Though, at that time, modernists controlled public education institutes — Islamists like Maududi also targeted them to disseminate their message among those who would be assuming future leadership roles in state bureaucracy and economy. The traditionalists, meanwhile, continued imparting religious education at seminaries, the number of which increased manifold in later years.

But the public domain of Pakistani politics also included actors representing minority religions or whose politics were rooted in ethno-nationalist, class — or gender-based identities, rather than in religious identity. Yet instead of managing this diversity by constituting democratic pathways to power — in the post-Partition years, those controlling state institutions used the Islamists and traditionalists to crack down on diversity of all sorts, meanwhile, projecting their (modernist) identity onto society.

This was a time when the modernist state elite was equally averse to Bengali, Pukhtun, Baloch and Sindhi nationalists; the Communist Party; and Islamists like Maududi. Yet failure of three decades of top-down attempts to popularise the modernist project — as well as lack of workable framework vis-à-vis centre-province as well as cross-border relations — wrought change. Thus those controlling state institutions began courting both Islamists and traditionalists to legitimise crackdowns on nationalists and leftists, while rallying urban public opinion behind a hawkish foreign policy.

General Zia ul Haq and his contemporaries were products of this three-decade long process, whose imprints still feature on a Pakistani political spectrum that has firmly shifted towards the centre-right.

Had there existed a constitutional framework with democratic pathways to power — competing political actors would have been forced to take mandates to the public, thereby positioning the latter as arbiter of political destiny.

In terms of public education, no particular actor therefore could have used this as a tool to disseminate their views, to the detriment of others. Instead, multiple actors would have been led to engage in rational dialogue while designing the public education system. It’s likely that the resultant framework may not have been fully conducive to nurturing critical thinking. But it would have been, and could still be, our best bet of ever producing critical thinkers, rather than technicians with a nationalist subjectivity devoid of the historical, philosophical and scientific knowledge needed to question received wisdom.

Perhaps, foreign states have been funding the TTP all along.
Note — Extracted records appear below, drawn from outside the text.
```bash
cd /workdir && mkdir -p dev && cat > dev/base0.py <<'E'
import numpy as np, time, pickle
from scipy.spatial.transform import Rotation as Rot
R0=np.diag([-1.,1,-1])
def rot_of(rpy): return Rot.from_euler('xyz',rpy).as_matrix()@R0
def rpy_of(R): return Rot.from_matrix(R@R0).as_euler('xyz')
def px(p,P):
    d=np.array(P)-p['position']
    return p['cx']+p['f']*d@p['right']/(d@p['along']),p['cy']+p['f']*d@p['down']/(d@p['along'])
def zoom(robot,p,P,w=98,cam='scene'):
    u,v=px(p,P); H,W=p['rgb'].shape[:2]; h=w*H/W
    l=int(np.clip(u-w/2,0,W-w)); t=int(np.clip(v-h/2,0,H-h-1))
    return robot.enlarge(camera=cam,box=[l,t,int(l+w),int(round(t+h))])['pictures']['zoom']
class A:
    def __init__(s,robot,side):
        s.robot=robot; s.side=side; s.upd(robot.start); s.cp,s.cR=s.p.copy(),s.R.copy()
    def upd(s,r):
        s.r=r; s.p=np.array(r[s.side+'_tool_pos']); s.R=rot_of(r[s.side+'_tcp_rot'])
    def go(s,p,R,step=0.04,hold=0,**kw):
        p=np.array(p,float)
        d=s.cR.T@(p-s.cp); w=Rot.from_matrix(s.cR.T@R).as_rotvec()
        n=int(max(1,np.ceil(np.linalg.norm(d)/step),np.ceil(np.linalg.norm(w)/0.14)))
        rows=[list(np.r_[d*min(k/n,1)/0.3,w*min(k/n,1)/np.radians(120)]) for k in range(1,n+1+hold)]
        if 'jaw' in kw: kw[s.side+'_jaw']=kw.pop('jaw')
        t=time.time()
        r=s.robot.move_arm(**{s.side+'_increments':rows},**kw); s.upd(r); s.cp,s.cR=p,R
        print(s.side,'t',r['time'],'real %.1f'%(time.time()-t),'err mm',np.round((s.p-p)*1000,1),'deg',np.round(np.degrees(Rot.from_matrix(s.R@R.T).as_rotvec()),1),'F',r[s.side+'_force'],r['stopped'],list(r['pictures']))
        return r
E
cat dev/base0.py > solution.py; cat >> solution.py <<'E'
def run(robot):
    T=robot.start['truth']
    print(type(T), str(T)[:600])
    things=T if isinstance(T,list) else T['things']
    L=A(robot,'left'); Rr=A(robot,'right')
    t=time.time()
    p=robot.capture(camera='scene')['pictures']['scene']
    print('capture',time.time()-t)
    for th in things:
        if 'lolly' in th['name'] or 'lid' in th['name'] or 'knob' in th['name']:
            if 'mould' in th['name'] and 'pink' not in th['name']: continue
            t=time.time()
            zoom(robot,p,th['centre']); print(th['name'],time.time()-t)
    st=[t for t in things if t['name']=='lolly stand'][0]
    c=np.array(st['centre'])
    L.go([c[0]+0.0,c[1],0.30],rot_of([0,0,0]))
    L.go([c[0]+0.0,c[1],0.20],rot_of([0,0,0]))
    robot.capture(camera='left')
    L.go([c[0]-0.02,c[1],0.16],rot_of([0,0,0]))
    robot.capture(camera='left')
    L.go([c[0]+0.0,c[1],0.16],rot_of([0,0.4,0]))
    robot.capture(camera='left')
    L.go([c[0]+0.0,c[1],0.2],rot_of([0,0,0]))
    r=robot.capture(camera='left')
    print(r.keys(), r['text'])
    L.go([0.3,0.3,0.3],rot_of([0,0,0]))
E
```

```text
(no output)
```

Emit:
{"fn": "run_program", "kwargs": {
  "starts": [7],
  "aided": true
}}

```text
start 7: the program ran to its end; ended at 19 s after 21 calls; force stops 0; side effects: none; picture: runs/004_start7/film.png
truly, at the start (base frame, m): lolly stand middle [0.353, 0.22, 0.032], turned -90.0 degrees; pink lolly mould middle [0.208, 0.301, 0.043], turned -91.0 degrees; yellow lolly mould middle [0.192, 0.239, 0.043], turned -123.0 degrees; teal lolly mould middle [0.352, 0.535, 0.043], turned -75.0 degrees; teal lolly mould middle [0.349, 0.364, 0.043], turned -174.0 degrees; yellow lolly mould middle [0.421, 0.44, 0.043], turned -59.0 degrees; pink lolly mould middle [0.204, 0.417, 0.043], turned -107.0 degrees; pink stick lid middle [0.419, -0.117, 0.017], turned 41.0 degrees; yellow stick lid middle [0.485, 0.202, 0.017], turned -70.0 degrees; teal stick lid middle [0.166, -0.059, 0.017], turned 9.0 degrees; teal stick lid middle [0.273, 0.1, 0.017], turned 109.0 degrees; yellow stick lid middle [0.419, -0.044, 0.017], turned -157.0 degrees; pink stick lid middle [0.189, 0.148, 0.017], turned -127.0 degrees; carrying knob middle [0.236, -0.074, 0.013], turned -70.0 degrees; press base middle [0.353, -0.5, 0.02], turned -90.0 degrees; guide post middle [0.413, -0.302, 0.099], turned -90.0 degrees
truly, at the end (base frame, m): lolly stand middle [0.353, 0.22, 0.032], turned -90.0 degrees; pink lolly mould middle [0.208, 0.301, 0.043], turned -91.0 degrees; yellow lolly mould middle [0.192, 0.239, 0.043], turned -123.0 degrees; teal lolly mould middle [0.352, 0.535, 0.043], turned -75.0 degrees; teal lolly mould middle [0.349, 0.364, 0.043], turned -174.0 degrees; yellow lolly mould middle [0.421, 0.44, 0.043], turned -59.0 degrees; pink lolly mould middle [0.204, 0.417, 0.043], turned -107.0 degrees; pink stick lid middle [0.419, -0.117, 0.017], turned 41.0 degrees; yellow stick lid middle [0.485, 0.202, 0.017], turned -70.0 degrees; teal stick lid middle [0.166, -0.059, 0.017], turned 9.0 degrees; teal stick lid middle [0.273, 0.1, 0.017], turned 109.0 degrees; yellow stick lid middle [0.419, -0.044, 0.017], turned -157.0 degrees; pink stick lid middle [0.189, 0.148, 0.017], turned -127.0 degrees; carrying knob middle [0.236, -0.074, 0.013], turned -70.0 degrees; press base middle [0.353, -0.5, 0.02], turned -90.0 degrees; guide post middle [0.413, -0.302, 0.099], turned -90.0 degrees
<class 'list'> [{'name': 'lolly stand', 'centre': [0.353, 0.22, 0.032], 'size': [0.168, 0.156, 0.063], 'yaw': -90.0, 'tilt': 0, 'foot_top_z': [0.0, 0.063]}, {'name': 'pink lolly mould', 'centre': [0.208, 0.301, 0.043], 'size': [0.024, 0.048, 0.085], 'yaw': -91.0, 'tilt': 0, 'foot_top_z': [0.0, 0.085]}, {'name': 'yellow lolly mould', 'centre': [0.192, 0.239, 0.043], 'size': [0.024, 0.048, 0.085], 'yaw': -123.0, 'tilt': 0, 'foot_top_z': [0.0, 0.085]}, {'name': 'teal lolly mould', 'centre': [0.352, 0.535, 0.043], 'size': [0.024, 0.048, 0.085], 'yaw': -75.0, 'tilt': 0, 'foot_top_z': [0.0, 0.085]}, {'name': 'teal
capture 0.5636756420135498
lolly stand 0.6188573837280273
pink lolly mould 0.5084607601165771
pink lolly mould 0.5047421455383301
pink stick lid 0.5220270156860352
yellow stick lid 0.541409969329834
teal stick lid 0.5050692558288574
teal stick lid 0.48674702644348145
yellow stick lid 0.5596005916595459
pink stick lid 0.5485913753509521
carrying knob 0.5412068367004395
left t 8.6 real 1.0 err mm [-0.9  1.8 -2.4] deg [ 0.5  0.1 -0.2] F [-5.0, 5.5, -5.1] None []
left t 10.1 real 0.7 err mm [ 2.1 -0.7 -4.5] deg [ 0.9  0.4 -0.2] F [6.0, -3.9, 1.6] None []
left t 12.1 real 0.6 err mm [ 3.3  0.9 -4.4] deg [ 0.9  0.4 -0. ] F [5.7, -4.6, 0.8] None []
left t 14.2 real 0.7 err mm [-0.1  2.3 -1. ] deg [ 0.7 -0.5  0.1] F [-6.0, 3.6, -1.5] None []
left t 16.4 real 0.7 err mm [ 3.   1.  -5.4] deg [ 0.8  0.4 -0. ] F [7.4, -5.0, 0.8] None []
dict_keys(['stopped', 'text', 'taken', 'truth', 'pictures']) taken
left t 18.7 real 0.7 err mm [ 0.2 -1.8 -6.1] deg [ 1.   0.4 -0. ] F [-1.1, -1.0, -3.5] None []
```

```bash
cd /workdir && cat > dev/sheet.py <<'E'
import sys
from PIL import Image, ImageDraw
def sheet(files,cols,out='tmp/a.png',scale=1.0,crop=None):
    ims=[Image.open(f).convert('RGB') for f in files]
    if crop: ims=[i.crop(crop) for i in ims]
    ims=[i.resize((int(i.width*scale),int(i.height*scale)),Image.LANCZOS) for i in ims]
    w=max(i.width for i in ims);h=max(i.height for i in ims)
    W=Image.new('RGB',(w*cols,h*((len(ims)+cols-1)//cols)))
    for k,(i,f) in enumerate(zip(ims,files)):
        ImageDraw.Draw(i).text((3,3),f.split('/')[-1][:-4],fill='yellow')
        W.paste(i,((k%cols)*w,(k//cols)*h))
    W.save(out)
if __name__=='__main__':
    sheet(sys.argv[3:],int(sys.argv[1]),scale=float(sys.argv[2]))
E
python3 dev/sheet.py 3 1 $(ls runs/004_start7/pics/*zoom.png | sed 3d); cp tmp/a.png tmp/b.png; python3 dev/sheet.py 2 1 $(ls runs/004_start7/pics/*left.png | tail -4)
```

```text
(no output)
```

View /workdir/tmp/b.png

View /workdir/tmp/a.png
But they clearly had no role in constructing the education infrastructure that produces men like Ali or those who run our civil and military bureaucracies. The institutions responsible were set up by the state itself and, in the case of seminaries, by citizens harbouring specific political agendas. Insofar as some of these men have been working against the Pakistani state ‘at the behest of foreign states’, it would seem that our education system has either failed to prevent them from ‘falling prey to propaganda’ or else been complicit in preparing them for future careers in terrorism and vigilantism.

Finally, that Ali confessed by video to the media rather than before a court of law — highlights the grim reality that our education system has not just led us to this crisis, but that it has also constrained our collective ability to imagine a way out. All it has enabled us to thus far do is resort to exceptional measures like broadcasting confessions, leaking reports to media, establishing military courts, and launching military operations.

Nothing short of an overhaul of the education system, based on dialogue among political actors concerned, may help break this impasse.